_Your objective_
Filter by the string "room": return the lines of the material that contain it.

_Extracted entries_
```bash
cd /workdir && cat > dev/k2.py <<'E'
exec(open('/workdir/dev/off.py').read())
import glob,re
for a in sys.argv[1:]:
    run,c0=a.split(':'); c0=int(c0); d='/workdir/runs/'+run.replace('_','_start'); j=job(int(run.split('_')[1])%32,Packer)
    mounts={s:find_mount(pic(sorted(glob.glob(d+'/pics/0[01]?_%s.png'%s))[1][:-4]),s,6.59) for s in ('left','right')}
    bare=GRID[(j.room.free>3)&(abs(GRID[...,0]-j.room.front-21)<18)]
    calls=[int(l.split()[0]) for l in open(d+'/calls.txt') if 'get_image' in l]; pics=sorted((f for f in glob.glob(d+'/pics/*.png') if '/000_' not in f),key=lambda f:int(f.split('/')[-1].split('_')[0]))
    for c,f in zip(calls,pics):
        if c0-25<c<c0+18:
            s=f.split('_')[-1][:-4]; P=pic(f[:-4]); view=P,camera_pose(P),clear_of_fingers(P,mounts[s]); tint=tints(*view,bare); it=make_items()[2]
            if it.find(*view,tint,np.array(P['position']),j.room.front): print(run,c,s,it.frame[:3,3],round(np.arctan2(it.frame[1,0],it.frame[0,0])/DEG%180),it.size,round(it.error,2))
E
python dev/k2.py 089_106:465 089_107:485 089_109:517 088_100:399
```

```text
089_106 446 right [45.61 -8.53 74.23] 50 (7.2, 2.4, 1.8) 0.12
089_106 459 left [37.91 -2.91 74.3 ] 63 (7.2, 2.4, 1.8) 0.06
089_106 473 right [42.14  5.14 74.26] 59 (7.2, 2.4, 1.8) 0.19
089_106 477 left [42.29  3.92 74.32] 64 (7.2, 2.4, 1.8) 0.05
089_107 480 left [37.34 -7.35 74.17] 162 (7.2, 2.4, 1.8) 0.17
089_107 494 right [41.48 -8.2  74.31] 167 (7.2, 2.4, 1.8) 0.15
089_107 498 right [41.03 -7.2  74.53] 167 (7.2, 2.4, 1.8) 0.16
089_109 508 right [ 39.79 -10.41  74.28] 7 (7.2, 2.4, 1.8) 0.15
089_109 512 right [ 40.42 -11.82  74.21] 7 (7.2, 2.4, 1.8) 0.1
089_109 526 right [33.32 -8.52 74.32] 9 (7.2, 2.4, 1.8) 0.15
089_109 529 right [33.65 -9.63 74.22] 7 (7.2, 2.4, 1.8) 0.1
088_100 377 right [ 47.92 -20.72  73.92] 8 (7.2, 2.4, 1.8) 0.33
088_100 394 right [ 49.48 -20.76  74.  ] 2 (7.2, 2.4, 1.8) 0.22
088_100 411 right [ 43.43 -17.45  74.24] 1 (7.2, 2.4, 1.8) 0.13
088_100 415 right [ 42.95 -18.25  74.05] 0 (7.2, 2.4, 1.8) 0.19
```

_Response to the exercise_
    bare=GRID[(j.room.free>3)&(abs(GRID[...,0]-j.room.front-21)<18)]
            if it.find(*view,tint,np.array(P['position']),j.room.front): print(run,c,s,it.frame[:3,3],round(np.arctan2(it.frame[1,0],it.frame[0,0])/DEG%180),it.size,round(it.error,2))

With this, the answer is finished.